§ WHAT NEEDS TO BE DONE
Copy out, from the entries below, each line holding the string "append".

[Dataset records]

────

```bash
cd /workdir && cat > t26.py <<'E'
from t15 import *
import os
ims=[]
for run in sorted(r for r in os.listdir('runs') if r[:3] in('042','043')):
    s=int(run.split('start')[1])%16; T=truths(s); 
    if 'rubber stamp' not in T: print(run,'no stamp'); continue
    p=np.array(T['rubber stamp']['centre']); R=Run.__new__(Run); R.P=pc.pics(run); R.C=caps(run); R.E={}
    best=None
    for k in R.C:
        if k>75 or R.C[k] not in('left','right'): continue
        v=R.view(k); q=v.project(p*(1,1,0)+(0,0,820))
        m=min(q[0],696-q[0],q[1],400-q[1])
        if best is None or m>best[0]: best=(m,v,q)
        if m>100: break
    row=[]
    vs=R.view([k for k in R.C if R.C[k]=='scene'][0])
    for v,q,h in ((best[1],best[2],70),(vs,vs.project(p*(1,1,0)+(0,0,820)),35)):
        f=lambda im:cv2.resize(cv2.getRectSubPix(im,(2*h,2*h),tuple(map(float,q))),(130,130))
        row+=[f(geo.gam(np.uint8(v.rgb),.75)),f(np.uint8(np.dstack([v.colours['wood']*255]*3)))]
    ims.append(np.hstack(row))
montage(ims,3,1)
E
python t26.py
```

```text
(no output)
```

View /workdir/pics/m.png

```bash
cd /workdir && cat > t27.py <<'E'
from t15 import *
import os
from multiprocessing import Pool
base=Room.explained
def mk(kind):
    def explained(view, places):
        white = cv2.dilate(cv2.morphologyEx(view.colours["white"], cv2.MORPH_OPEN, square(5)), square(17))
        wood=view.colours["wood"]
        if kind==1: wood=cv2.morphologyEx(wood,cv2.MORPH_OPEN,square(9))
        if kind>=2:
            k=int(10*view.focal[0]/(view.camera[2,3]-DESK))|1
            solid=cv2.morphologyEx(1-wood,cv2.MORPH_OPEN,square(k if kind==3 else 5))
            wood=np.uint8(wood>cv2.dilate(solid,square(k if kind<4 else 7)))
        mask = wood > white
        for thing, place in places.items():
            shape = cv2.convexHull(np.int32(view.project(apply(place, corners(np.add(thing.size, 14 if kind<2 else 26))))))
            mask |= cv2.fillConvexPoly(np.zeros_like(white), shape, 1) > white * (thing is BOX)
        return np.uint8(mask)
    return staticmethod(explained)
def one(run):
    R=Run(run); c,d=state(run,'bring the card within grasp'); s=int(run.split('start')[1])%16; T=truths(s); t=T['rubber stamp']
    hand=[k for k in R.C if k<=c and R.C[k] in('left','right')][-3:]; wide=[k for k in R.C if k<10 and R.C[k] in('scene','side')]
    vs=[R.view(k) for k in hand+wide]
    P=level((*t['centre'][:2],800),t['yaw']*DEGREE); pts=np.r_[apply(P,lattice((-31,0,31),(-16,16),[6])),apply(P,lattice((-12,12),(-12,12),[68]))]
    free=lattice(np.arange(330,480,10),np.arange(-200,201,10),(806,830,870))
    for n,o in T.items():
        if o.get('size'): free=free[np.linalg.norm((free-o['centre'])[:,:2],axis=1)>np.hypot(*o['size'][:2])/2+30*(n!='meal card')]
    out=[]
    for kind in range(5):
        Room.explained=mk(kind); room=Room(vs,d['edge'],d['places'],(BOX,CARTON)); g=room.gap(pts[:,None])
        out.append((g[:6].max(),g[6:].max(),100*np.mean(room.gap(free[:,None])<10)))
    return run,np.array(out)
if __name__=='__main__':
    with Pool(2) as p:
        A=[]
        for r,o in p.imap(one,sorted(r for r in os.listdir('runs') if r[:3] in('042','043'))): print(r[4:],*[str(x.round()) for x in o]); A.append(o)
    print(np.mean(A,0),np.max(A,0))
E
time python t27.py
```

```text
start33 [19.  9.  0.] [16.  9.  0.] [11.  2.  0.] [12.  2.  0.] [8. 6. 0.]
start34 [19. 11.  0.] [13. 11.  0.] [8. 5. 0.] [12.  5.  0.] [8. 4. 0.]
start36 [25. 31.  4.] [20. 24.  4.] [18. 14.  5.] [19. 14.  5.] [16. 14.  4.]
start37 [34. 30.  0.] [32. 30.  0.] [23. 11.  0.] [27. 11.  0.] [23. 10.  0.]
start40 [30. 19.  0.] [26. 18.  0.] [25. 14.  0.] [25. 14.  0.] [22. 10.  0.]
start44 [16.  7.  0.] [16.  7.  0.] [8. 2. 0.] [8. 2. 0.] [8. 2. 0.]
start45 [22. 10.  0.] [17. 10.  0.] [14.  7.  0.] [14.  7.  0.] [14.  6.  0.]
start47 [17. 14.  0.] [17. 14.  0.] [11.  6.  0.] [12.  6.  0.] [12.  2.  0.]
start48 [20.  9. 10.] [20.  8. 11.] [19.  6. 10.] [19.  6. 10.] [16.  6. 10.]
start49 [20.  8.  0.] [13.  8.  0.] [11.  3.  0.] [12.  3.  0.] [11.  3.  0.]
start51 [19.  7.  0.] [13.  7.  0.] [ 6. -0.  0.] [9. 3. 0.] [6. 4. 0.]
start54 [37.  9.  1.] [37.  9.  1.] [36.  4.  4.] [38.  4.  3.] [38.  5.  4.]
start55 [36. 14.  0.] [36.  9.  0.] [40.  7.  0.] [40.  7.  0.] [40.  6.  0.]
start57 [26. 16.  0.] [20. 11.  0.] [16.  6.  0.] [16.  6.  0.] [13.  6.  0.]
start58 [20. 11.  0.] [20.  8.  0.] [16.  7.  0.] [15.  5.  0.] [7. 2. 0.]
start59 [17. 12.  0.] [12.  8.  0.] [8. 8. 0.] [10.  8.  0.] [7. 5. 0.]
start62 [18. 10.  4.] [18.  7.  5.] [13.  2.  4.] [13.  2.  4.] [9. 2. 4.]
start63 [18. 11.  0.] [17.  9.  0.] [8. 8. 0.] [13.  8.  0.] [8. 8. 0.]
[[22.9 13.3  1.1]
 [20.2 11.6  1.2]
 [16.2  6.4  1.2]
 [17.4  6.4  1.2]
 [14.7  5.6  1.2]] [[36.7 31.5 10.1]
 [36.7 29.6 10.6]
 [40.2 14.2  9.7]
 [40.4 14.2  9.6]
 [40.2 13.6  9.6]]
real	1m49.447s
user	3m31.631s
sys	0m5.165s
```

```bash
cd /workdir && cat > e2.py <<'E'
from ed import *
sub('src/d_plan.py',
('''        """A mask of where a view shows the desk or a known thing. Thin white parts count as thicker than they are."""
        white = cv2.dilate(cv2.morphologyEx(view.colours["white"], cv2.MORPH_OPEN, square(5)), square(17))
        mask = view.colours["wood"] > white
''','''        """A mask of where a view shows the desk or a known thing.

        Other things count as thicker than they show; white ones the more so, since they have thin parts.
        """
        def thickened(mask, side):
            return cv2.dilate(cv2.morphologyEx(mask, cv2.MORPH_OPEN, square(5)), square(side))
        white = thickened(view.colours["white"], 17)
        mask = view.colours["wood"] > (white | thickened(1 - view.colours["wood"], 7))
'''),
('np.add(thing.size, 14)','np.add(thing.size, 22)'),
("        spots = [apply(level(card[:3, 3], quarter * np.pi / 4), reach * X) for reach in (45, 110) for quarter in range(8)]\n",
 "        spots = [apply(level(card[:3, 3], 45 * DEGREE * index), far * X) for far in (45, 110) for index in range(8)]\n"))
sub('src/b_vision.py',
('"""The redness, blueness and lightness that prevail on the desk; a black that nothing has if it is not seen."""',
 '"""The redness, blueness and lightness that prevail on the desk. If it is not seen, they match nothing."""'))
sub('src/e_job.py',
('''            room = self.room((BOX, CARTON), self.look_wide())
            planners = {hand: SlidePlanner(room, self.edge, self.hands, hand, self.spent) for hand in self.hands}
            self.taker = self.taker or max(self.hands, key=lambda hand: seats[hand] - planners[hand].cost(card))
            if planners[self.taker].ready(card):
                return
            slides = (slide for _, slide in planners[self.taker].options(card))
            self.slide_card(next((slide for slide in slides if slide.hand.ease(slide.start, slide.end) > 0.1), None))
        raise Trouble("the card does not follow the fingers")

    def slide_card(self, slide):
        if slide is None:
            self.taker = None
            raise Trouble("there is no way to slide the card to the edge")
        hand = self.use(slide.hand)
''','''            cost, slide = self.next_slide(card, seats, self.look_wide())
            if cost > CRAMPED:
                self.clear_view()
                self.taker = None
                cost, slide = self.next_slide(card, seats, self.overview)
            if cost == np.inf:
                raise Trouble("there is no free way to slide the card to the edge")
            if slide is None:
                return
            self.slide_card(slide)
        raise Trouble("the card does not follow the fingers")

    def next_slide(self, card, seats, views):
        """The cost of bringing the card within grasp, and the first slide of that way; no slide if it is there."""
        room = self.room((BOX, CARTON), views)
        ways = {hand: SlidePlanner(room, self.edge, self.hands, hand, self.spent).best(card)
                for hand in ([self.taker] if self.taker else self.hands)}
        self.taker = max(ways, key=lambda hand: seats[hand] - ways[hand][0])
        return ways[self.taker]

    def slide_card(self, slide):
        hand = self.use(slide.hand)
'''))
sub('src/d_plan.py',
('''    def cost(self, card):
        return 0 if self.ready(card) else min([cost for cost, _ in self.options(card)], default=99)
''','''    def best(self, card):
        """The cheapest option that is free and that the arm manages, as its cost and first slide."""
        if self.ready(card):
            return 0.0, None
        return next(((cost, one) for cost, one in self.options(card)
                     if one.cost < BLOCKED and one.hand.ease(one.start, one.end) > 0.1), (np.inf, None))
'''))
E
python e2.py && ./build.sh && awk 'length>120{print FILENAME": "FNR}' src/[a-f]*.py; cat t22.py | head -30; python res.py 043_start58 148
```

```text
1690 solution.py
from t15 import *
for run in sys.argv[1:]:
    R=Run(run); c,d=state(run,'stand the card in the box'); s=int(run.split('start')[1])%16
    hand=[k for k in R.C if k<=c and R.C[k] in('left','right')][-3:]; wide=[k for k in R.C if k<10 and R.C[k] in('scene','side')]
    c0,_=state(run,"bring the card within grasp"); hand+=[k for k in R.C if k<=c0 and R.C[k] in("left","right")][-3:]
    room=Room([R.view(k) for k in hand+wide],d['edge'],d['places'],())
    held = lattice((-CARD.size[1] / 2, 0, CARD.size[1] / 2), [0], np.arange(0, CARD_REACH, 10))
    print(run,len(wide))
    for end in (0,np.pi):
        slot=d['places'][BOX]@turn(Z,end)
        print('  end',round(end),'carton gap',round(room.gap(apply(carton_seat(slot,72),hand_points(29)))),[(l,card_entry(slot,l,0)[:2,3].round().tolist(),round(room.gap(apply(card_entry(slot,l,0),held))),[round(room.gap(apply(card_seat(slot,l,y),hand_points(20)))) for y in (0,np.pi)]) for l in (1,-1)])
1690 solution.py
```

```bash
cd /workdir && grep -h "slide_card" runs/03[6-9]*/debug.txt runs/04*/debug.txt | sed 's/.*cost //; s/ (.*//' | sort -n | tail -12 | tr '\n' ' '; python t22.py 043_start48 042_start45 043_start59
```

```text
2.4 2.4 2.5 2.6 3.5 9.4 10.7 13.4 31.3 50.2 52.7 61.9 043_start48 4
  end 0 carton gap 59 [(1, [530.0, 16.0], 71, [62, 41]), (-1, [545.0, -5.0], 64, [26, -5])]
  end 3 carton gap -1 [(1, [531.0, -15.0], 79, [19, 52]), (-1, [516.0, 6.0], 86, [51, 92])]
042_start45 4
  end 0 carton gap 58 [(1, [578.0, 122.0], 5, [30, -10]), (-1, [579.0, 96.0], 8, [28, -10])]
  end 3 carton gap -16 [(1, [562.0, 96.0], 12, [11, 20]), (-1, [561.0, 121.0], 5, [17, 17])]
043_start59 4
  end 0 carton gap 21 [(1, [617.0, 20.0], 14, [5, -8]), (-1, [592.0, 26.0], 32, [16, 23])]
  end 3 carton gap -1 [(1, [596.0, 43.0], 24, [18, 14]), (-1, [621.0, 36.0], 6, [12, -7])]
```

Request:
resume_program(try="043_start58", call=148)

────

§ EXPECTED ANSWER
    ims.append(np.hstack(row))
        out.append((g[:6].max(),g[6:].max(),100*np.mean(room.gap(free[:,None])<10)))
        for r,o in p.imap(one,sorted(r for r in os.listdir('runs') if r[:3] in('042','043'))): print(r[4:],*[str(x.round()) for x in o]); A.append(o)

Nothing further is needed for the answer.